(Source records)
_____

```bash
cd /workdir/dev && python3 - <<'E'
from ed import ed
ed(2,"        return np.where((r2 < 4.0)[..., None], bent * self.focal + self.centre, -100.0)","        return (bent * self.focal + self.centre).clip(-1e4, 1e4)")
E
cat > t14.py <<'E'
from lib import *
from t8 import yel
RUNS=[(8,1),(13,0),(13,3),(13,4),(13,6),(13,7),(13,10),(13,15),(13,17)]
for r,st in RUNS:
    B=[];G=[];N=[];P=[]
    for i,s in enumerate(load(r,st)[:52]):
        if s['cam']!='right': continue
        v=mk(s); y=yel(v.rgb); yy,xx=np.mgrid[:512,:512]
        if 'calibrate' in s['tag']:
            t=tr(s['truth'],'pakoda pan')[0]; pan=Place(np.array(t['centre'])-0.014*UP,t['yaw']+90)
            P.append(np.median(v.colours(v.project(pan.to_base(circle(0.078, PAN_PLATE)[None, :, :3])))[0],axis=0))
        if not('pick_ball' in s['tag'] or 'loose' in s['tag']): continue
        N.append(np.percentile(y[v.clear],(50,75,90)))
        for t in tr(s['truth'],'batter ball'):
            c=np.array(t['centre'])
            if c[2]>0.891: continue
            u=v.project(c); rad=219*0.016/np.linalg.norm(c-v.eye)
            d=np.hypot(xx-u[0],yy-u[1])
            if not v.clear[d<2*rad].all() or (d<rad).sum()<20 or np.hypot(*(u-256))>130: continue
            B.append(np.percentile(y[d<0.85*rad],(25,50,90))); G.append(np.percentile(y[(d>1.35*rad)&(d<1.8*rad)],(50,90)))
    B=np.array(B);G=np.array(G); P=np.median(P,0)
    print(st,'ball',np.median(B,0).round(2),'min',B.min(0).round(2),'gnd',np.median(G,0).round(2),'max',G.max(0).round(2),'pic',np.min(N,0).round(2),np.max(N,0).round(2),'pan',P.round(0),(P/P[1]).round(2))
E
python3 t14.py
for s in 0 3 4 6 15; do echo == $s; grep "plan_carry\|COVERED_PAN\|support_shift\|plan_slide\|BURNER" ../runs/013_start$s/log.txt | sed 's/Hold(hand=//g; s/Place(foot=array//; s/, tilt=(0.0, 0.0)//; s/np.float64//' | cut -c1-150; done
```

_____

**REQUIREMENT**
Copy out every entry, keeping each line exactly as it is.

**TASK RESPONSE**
```bash
cd /workdir/dev && python3 - <<'E'
from ed import ed
ed(2,"        return np.where((r2 < 4.0)[..., None], bent * self.focal + self.centre, -100.0)","        return (bent * self.focal + self.centre).clip(-1e4, 1e4)")
E
cat > t14.py <<'E'
from lib import *
from t8 import yel
RUNS=[(8,1),(13,0),(13,3),(13,4),(13,6),(13,7),(13,10),(13,15),(13,17)]
for r,st in RUNS:
    B=[];G=[];N=[];P=[]
    for i,s in enumerate(load(r,st)[:52]):
        if s['cam']!='right': continue
        v=mk(s); y=yel(v.rgb); yy,xx=np.mgrid[:512,:512]
        if 'calibrate' in s['tag']:
            t=tr(s['truth'],'pakoda pan')[0]; pan=Place(np.array(t['centre'])-0.014*UP,t['yaw']+90)
            P.append(np.median(v.colours(v.project(pan.to_base(circle(0.078, PAN_PLATE)[None, :, :3])))[0],axis=0))
        if not('pick_ball' in s['tag'] or 'loose' in s['tag']): continue
        N.append(np.percentile(y[v.clear],(50,75,90)))
        for t in tr(s['truth'],'batter ball'):
            c=np.array(t['centre'])
            if c[2]>0.891: continue
            u=v.project(c); rad=219*0.016/np.linalg.norm(c-v.eye)
            d=np.hypot(xx-u[0],yy-u[1])
            if not v.clear[d<2*rad].all() or (d<rad).sum()<20 or np.hypot(*(u-256))>130: continue
            B.append(np.percentile(y[d<0.85*rad],(25,50,90))); G.append(np.percentile(y[(d>1.35*rad)&(d<1.8*rad)],(50,90)))
    B=np.array(B);G=np.array(G); P=np.median(P,0)
    print(st,'ball',np.median(B,0).round(2),'min',B.min(0).round(2),'gnd',np.median(G,0).round(2),'max',G.max(0).round(2),'pic',np.min(N,0).round(2),np.max(N,0).round(2),'pan',P.round(0),(P/P[1]).round(2))
E
python3 t14.py
for s in 0 3 4 6 15; do echo == $s; grep "plan_carry\|COVERED_PAN\|support_shift\|plan_slide\|BURNER" ../runs/013_start$s/log.txt | sed 's/Hold(hand=//g; s/Place(foot=array//; s/, tilt=(0.0, 0.0)//; s/np.float64//' | cut -c1-150; done
```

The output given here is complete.